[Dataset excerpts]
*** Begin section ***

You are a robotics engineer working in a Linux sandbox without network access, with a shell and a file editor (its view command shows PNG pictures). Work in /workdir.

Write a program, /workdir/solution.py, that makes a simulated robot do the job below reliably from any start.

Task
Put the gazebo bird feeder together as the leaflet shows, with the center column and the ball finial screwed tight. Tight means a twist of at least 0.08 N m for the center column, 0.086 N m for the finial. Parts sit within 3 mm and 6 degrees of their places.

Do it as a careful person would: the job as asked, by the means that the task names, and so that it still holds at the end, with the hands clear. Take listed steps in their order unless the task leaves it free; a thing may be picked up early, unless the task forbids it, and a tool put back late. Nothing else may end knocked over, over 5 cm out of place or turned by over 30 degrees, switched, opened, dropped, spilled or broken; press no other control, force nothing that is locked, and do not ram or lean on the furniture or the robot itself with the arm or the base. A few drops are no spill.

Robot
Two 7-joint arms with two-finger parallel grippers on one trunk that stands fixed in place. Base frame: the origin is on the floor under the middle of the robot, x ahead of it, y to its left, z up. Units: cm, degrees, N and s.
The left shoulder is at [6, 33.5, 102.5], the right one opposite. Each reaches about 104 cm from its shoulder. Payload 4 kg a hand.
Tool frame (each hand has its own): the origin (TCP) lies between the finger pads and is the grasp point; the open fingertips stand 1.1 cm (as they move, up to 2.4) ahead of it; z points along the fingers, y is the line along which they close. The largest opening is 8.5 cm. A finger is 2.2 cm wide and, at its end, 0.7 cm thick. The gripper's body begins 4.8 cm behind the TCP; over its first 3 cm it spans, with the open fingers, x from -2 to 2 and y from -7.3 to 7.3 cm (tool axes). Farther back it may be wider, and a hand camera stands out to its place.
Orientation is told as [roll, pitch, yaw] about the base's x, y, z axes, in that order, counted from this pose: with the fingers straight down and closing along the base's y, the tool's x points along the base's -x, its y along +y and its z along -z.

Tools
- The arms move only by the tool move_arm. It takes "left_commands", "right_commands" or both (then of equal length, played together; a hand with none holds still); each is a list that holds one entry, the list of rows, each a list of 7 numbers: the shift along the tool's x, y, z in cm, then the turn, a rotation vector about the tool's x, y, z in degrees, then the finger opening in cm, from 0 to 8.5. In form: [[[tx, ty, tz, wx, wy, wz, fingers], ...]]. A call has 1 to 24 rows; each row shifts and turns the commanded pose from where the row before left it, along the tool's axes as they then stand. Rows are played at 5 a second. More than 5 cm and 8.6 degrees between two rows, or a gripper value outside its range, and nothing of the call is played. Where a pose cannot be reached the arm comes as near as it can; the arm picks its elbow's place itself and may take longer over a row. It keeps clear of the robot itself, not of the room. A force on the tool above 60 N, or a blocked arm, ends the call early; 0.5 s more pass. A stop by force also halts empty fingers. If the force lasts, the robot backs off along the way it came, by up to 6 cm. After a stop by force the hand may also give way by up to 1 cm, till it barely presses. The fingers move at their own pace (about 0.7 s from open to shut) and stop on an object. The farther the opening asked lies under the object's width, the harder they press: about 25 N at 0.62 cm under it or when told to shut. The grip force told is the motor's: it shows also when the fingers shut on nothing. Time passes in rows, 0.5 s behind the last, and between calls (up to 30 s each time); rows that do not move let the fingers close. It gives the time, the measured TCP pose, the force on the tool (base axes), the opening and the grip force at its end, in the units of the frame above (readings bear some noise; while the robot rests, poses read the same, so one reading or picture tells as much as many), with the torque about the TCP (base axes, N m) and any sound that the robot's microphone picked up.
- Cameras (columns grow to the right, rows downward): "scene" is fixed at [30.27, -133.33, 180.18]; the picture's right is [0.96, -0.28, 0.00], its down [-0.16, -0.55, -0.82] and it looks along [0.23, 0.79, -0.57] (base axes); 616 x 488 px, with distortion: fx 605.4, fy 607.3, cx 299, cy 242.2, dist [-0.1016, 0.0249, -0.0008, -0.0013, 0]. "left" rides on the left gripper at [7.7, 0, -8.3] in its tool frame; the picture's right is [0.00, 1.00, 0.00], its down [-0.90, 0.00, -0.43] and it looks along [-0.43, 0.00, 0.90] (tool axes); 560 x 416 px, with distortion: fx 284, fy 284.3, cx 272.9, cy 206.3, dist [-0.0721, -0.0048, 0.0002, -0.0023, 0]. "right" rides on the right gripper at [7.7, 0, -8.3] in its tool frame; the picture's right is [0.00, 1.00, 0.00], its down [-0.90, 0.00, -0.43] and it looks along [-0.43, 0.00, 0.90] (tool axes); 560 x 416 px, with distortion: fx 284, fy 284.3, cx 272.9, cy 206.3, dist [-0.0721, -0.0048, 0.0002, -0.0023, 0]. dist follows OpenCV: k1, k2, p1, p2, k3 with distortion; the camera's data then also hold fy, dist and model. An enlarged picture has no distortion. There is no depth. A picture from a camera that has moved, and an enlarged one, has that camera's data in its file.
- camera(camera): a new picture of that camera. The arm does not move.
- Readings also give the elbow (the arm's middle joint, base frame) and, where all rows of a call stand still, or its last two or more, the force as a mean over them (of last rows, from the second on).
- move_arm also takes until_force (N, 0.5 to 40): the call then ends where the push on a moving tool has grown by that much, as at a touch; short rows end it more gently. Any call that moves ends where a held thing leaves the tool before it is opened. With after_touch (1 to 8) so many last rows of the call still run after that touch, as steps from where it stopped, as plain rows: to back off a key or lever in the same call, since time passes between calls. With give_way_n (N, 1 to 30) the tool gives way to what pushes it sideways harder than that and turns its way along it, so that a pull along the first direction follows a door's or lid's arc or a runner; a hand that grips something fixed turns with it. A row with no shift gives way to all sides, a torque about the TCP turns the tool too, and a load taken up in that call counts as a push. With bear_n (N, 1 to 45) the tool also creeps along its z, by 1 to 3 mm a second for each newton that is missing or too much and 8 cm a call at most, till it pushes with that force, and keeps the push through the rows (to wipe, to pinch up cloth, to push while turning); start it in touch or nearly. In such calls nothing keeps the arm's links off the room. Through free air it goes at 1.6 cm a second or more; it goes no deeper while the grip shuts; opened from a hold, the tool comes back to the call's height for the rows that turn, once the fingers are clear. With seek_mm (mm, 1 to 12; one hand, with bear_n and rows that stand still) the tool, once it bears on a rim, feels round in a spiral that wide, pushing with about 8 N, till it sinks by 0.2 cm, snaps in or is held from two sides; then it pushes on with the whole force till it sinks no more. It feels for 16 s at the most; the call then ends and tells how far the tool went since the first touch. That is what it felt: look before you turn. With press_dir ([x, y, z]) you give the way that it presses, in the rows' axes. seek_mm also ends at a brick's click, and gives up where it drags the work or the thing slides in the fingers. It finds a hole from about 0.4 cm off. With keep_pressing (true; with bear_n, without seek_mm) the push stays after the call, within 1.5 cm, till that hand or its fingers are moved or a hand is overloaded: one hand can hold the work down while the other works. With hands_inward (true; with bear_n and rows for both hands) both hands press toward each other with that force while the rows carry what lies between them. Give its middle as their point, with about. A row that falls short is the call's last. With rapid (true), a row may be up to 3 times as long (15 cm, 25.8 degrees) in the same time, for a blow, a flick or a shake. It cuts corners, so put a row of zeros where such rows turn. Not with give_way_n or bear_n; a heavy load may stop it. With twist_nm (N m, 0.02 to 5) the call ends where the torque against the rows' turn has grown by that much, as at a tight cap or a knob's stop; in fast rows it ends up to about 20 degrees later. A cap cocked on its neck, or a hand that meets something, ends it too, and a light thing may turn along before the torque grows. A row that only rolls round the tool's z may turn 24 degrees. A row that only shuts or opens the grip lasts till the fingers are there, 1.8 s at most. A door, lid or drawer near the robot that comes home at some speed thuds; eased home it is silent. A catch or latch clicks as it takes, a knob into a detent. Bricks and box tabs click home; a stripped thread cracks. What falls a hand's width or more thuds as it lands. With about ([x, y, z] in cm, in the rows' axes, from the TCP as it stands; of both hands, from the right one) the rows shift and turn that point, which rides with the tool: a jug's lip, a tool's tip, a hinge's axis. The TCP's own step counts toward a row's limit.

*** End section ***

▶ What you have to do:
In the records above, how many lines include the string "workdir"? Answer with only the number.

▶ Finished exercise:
2